それなら、高校に入ったら誰にでも優しく接して、誰からも頼られる存在になれるよう努力しようと思った。そしてあわよくばモテたり、いやそこまでいかなくとも彼氏の一人や二人…。


などと夢想していた受験期。その野望はこの日以降打ち砕かれていく運命を辿った。


3月1日、公立高校の合否発表当日。


第一志望校に母と二人で結果を見に行った。

人だかりをかき分けて前に進み、自分の受験番号の3桁を探す。すると、ボードの中央に511の私の受験番号が……!


載っているはずはなかった。

そもそも人だかりをかき分ける前に私の合計視力4.0を誇る両目が番号の無いことを確認済みであった。

思っていたより落ち込まなかった。というか自己採点した時点で多分落ちてるなーくらいの覚悟はあったし、その時少し泣いたので全然悔しいとか受かってると思ったのにとかそういう感情が出てこなかった。
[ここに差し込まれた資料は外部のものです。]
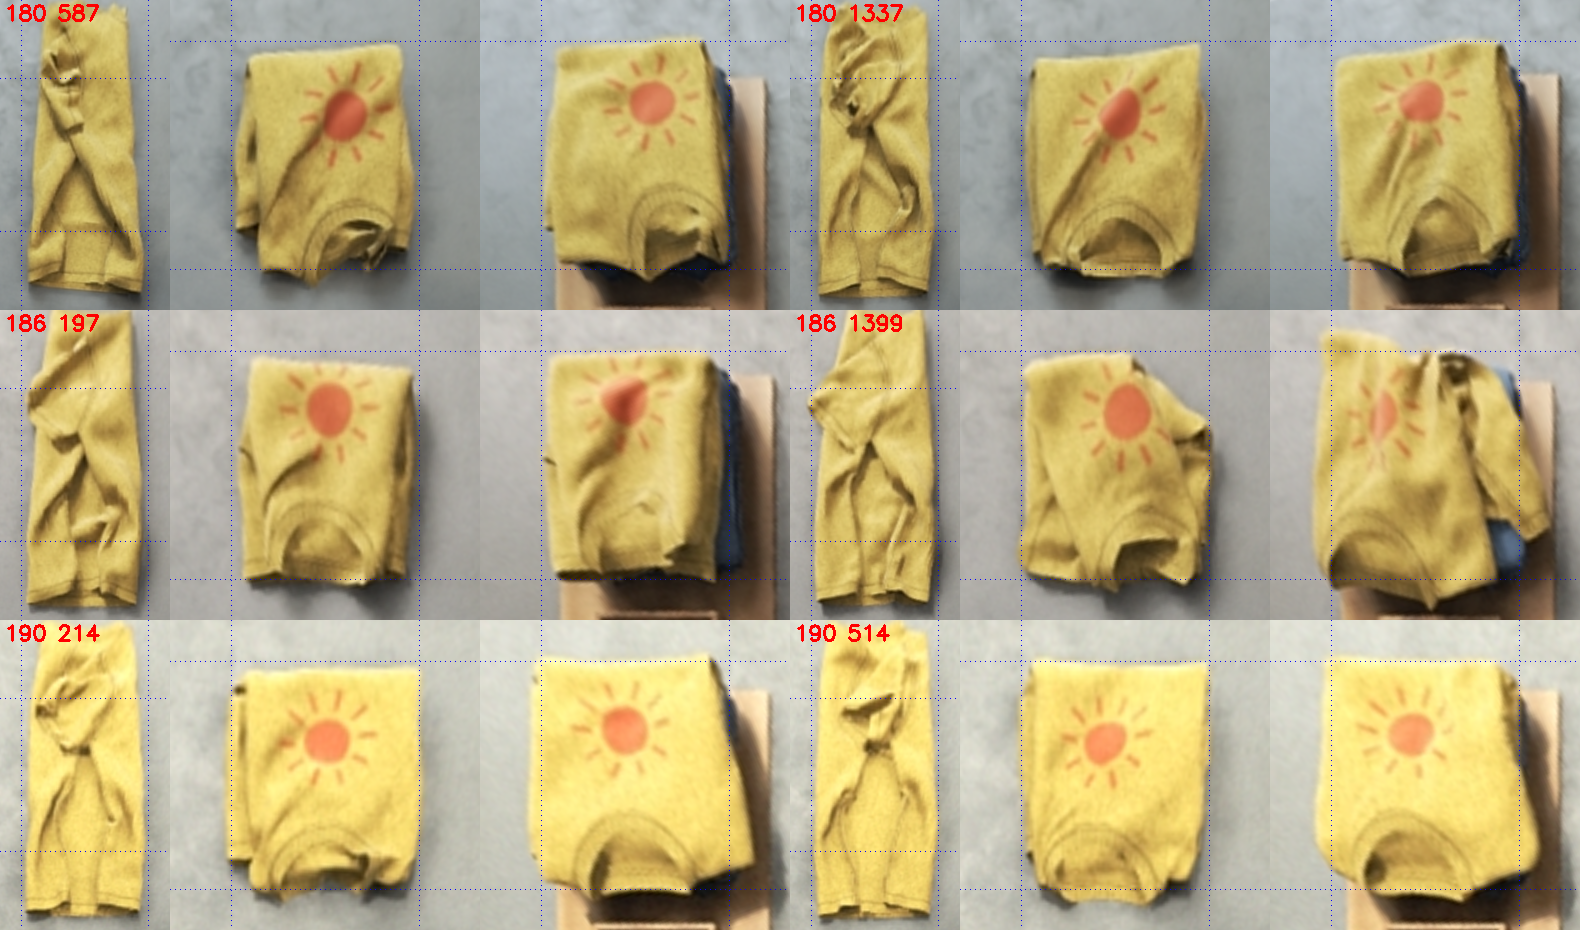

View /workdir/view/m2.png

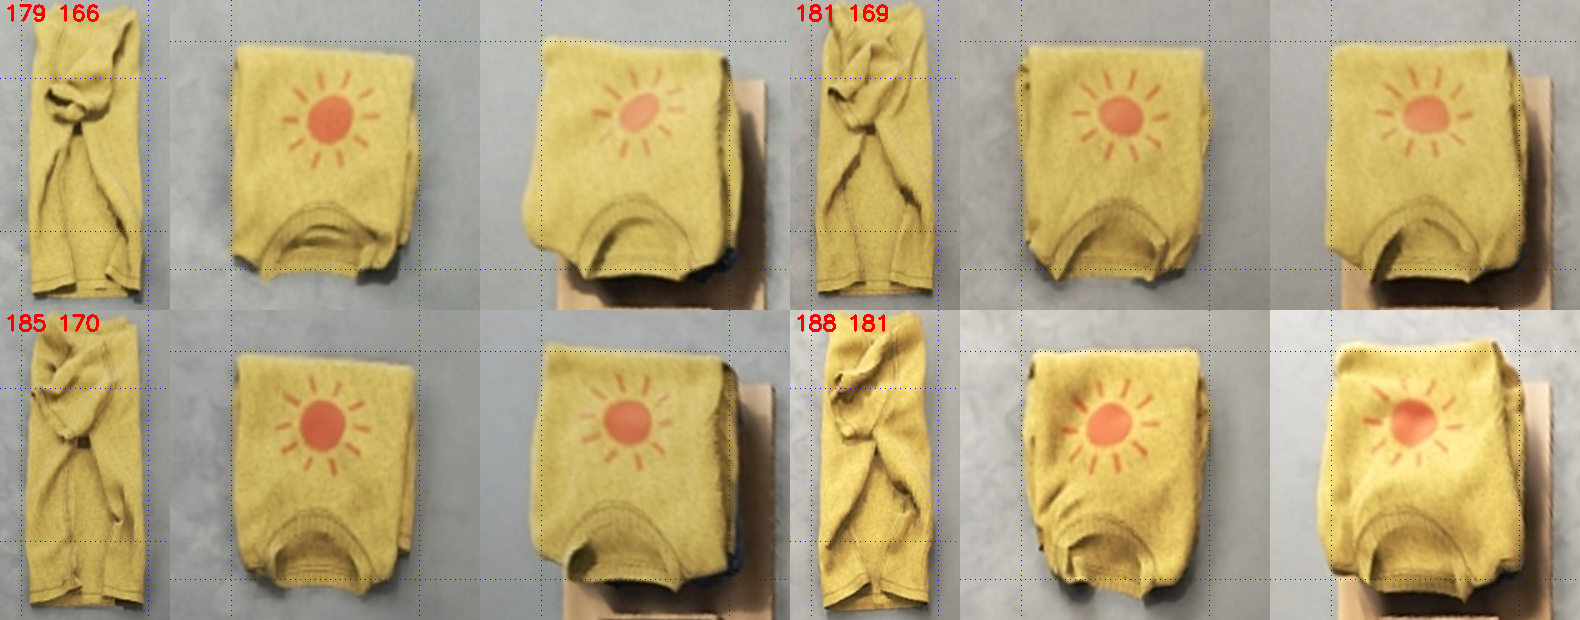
帰り道に咽び泣きながら学校を後にする女子生徒を見かけた。私ももっと頑張っていたらあんな風に泣いていたんだろうか。いや、頑張っていたら受かってただろう。あの子と私は同じだ。不合格なのだ。学力・努力が足りなかった、もしくは運悪く問題と相性が悪かったか、コンディションが悪かったんだ。あの子の涙と私のこの興醒めてるような感覚との差異は努力値の問題なんかじゃない。きっと。


そんなこんなで滑り止めで合格していた、東野高校に晴れて入学する羽目になった次第である。

そして地獄の日々の幕開けである。